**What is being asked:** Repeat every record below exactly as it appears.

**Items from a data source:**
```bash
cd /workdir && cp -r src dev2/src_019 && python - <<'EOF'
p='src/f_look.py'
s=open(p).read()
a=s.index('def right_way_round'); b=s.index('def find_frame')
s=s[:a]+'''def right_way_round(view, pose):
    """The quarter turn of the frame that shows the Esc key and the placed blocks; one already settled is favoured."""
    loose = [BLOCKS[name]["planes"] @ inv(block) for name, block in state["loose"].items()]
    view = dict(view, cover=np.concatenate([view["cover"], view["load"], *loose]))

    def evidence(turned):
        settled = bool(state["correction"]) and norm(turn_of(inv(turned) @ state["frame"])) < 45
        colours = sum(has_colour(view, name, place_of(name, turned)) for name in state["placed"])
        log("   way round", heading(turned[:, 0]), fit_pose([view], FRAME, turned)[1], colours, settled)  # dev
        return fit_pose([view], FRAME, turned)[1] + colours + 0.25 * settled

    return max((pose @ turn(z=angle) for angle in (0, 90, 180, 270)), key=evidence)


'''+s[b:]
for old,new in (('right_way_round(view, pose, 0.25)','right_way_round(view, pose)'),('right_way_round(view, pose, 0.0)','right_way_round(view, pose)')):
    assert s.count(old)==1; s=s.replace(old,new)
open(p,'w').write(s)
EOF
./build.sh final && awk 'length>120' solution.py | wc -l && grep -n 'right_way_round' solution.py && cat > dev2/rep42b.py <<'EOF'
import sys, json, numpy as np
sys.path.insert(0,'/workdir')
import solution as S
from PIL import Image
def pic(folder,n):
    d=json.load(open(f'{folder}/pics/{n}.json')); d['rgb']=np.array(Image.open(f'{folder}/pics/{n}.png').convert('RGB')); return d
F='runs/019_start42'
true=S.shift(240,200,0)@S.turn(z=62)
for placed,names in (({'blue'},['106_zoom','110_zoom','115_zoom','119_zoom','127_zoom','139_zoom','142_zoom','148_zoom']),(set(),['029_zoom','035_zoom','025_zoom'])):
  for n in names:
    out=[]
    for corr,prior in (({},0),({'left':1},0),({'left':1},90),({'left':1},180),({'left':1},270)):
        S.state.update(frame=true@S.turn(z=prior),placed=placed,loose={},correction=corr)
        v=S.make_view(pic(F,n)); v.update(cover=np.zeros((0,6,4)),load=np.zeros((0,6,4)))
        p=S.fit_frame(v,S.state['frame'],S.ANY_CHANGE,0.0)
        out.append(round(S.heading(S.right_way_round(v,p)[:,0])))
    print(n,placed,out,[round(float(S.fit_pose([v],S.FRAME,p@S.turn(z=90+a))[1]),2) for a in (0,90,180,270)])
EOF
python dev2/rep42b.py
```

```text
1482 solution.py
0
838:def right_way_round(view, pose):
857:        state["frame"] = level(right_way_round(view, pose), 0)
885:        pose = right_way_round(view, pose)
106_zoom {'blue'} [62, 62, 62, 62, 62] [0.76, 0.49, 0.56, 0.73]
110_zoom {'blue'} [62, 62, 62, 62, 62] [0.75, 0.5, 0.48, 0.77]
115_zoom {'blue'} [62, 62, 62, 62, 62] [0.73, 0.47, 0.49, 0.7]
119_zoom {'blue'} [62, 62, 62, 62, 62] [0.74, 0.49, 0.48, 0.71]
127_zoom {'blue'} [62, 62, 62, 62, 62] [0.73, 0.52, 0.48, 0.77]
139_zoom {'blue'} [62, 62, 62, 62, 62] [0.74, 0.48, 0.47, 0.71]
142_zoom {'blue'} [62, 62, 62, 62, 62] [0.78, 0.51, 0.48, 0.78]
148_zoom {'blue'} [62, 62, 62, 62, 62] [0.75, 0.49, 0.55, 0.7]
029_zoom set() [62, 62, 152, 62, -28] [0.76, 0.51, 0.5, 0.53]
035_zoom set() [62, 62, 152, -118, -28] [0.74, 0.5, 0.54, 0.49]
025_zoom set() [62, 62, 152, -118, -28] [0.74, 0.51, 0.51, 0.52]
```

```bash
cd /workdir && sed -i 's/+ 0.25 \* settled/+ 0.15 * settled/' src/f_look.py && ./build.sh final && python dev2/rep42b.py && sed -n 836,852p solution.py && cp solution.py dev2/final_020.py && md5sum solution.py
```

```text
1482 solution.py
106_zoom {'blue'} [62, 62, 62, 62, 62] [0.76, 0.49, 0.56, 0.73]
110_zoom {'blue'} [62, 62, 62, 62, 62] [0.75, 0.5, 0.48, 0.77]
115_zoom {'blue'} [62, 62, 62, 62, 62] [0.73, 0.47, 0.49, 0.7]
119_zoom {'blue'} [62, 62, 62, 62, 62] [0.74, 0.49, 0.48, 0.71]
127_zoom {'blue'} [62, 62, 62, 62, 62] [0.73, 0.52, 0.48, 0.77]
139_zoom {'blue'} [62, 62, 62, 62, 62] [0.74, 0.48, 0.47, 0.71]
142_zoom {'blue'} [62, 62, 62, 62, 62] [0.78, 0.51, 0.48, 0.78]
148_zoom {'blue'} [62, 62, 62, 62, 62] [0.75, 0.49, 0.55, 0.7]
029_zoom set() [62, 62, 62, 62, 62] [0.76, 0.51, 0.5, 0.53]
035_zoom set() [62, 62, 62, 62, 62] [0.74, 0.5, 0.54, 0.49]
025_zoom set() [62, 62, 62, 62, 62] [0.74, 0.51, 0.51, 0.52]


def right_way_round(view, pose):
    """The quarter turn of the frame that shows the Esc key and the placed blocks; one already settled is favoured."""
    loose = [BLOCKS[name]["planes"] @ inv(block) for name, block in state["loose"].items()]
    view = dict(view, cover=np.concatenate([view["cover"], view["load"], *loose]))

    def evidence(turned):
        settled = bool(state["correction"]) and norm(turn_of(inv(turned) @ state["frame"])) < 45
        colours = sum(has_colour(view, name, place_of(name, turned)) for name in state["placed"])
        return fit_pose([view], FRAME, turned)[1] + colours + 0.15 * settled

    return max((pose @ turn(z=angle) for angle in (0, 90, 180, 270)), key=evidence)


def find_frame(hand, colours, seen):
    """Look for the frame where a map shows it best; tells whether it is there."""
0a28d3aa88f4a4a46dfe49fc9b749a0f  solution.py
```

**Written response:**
```bash
cd /workdir && cp -r src dev2/src_019 && python - <<'EOF'
p='src/f_look.py'
s=open(p).read()
a=s.index('def right_way_round'); b=s.index('def find_frame')
s=s[:a]+'''def right_way_round(view, pose):
    """The quarter turn of the frame that shows the Esc key and the placed blocks; one already settled is favoured."""
    loose = [BLOCKS[name]["planes"] @ inv(block) for name, block in state["loose"].items()]
    view = dict(view, cover=np.concatenate([view["cover"], view["load"], *loose]))

    def evidence(turned):
        settled = bool(state["correction"]) and norm(turn_of(inv(turned) @ state["frame"])) < 45
        colours = sum(has_colour(view, name, place_of(name, turned)) for name in state["placed"])
        log("   way round", heading(turned[:, 0]), fit_pose([view], FRAME, turned)[1], colours, settled)  # dev
        return fit_pose([view], FRAME, turned)[1] + colours + 0.25 * settled

    return max((pose @ turn(z=angle) for angle in (0, 90, 180, 270)), key=evidence)


'''+s[b:]
for old,new in (('right_way_round(view, pose, 0.25)','right_way_round(view, pose)'),('right_way_round(view, pose, 0.0)','right_way_round(view, pose)')):
    assert s.count(old)==1; s=s.replace(old,new)
open(p,'w').write(s)
EOF
./build.sh final && awk 'length>120' solution.py | wc -l && grep -n 'right_way_round' solution.py && cat > dev2/rep42b.py <<'EOF'
import sys, json, numpy as np
sys.path.insert(0,'/workdir')
import solution as S
from PIL import Image
def pic(folder,n):
    d=json.load(open(f'{folder}/pics/{n}.json')); d['rgb']=np.array(Image.open(f'{folder}/pics/{n}.png').convert('RGB')); return d
F='runs/019_start42'
true=S.shift(240,200,0)@S.turn(z=62)
for placed,names in (({'blue'},['106_zoom','110_zoom','115_zoom','119_zoom','127_zoom','139_zoom','142_zoom','148_zoom']),(set(),['029_zoom','035_zoom','025_zoom'])):
  for n in names:
    out=[]
    for corr,prior in (({},0),({'left':1},0),({'left':1},90),({'left':1},180),({'left':1},270)):
        S.state.update(frame=true@S.turn(z=prior),placed=placed,loose={},correction=corr)
        v=S.make_view(pic(F,n)); v.update(cover=np.zeros((0,6,4)),load=np.zeros((0,6,4)))
        p=S.fit_frame(v,S.state['frame'],S.ANY_CHANGE,0.0)
        out.append(round(S.heading(S.right_way_round(v,p)[:,0])))
    print(n,placed,out,[round(float(S.fit_pose([v],S.FRAME,p@S.turn(z=90+a))[1]),2) for a in (0,90,180,270)])
EOF
python dev2/rep42b.py
```

```text
1482 solution.py
0
838:def right_way_round(view, pose):
857:        state["frame"] = level(right_way_round(view, pose), 0)
885:        pose = right_way_round(view, pose)
106_zoom {'blue'} [62, 62, 62, 62, 62] [0.76, 0.49, 0.56, 0.73]
110_zoom {'blue'} [62, 62, 62, 62, 62] [0.75, 0.5, 0.48, 0.77]
115_zoom {'blue'} [62, 62, 62, 62, 62] [0.73, 0.47, 0.49, 0.7]
119_zoom {'blue'} [62, 62, 62, 62, 62] [0.74, 0.49, 0.48, 0.71]
127_zoom {'blue'} [62, 62, 62, 62, 62] [0.73, 0.52, 0.48, 0.77]
139_zoom {'blue'} [62, 62, 62, 62, 62] [0.74, 0.48, 0.47, 0.71]
142_zoom {'blue'} [62, 62, 62, 62, 62] [0.78, 0.51, 0.48, 0.78]
148_zoom {'blue'} [62, 62, 62, 62, 62] [0.75, 0.49, 0.55, 0.7]
029_zoom set() [62, 62, 152, 62, -28] [0.76, 0.51, 0.5, 0.53]
035_zoom set() [62, 62, 152, -118, -28] [0.74, 0.5, 0.54, 0.49]
025_zoom set() [62, 62, 152, -118, -28] [0.74, 0.51, 0.51, 0.52]
```

```bash
cd /workdir && sed -i 's/+ 0.25 \* settled/+ 0.15 * settled/' src/f_look.py && ./build.sh final && python dev2/rep42b.py && sed -n 836,852p solution.py && cp solution.py dev2/final_020.py && md5sum solution.py
```

```text
1482 solution.py
106_zoom {'blue'} [62, 62, 62, 62, 62] [0.76, 0.49, 0.56, 0.73]
110_zoom {'blue'} [62, 62, 62, 62, 62] [0.75, 0.5, 0.48, 0.77]
115_zoom {'blue'} [62, 62, 62, 62, 62] [0.73, 0.47, 0.49, 0.7]
119_zoom {'blue'} [62, 62, 62, 62, 62] [0.74, 0.49, 0.48, 0.71]
127_zoom {'blue'} [62, 62, 62, 62, 62] [0.73, 0.52, 0.48, 0.77]
139_zoom {'blue'} [62, 62, 62, 62, 62] [0.74, 0.48, 0.47, 0.71]
142_zoom {'blue'} [62, 62, 62, 62, 62] [0.78, 0.51, 0.48, 0.78]
148_zoom {'blue'} [62, 62, 62, 62, 62] [0.75, 0.49, 0.55, 0.7]
029_zoom set() [62, 62, 62, 62, 62] [0.76, 0.51, 0.5, 0.53]
035_zoom set() [62, 62, 62, 62, 62] [0.74, 0.5, 0.54, 0.49]
025_zoom set() [62, 62, 62, 62, 62] [0.74, 0.51, 0.51, 0.52]


def right_way_round(view, pose):
    """The quarter turn of the frame that shows the Esc key and the placed blocks; one already settled is favoured."""
    loose = [BLOCKS[name]["planes"] @ inv(block) for name, block in state["loose"].items()]
    view = dict(view, cover=np.concatenate([view["cover"], view["load"], *loose]))

    def evidence(turned):
        settled = bool(state["correction"]) and norm(turn_of(inv(turned) @ state["frame"])) < 45
        colours = sum(has_colour(view, name, place_of(name, turned)) for name in state["placed"])
        return fit_pose([view], FRAME, turned)[1] + colours + 0.15 * settled

    return max((pose @ turn(z=angle) for angle in (0, 90, 180, 270)), key=evidence)


def find_frame(hand, colours, seen):
    """Look for the frame where a map shows it best; tells whether it is there."""
0a28d3aa88f4a4a46dfe49fc9b749a0f  solution.py
```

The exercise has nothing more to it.